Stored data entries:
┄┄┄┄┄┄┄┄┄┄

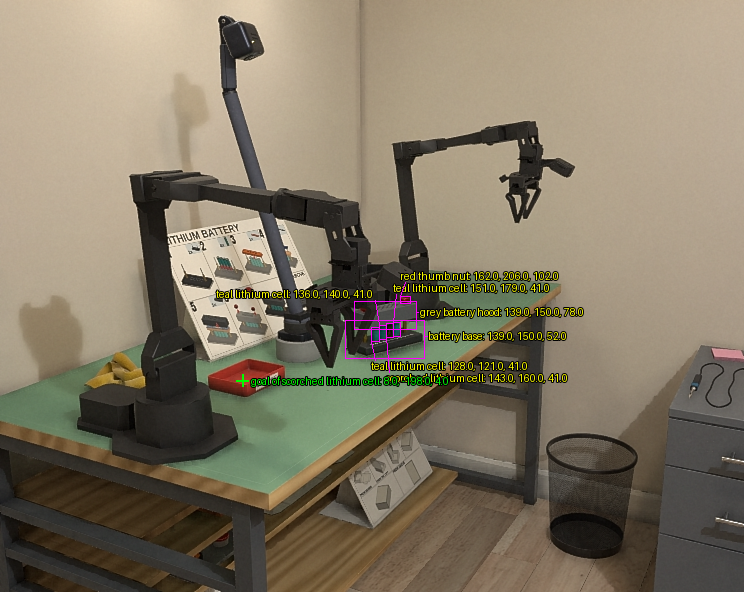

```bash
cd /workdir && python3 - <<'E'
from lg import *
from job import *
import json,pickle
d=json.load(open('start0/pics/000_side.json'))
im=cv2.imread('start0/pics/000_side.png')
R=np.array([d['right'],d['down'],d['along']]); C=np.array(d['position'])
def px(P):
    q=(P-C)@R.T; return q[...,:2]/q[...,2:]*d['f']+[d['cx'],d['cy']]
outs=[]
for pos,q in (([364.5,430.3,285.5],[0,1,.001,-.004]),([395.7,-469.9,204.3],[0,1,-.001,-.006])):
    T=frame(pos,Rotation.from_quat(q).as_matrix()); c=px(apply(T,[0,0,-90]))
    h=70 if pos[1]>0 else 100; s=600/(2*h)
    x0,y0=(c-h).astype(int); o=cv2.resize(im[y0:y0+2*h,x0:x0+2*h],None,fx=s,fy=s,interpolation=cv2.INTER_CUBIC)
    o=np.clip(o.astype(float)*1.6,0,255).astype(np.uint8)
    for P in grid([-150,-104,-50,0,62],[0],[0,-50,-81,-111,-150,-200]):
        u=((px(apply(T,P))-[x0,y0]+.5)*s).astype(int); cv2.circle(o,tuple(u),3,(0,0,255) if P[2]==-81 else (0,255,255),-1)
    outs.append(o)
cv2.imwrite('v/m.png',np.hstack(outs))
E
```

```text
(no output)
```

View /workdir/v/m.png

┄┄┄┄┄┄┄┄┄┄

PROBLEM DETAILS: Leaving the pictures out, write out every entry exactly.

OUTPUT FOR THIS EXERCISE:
```bash
cd /workdir && python3 - <<'E'
from lg import *
from job import *
import json,pickle
d=json.load(open('start0/pics/000_side.json'))
im=cv2.imread('start0/pics/000_side.png')
R=np.array([d['right'],d['down'],d['along']]); C=np.array(d['position'])
def px(P):
    q=(P-C)@R.T; return q[...,:2]/q[...,2:]*d['f']+[d['cx'],d['cy']]
outs=[]
for pos,q in (([364.5,430.3,285.5],[0,1,.001,-.004]),([395.7,-469.9,204.3],[0,1,-.001,-.006])):
    T=frame(pos,Rotation.from_quat(q).as_matrix()); c=px(apply(T,[0,0,-90]))
    h=70 if pos[1]>0 else 100; s=600/(2*h)
    x0,y0=(c-h).astype(int); o=cv2.resize(im[y0:y0+2*h,x0:x0+2*h],None,fx=s,fy=s,interpolation=cv2.INTER_CUBIC)
    o=np.clip(o.astype(float)*1.6,0,255).astype(np.uint8)
    for P in grid([-150,-104,-50,0,62],[0],[0,-50,-81,-111,-150,-200]):
        u=((px(apply(T,P))-[x0,y0]+.5)*s).astype(int); cv2.circle(o,tuple(u),3,(0,0,255) if P[2]==-81 else (0,255,255),-1)
    outs.append(o)
cv2.imwrite('v/m.png',np.hstack(outs))
E
```

```text
(no output)
```

View /workdir/v/m.png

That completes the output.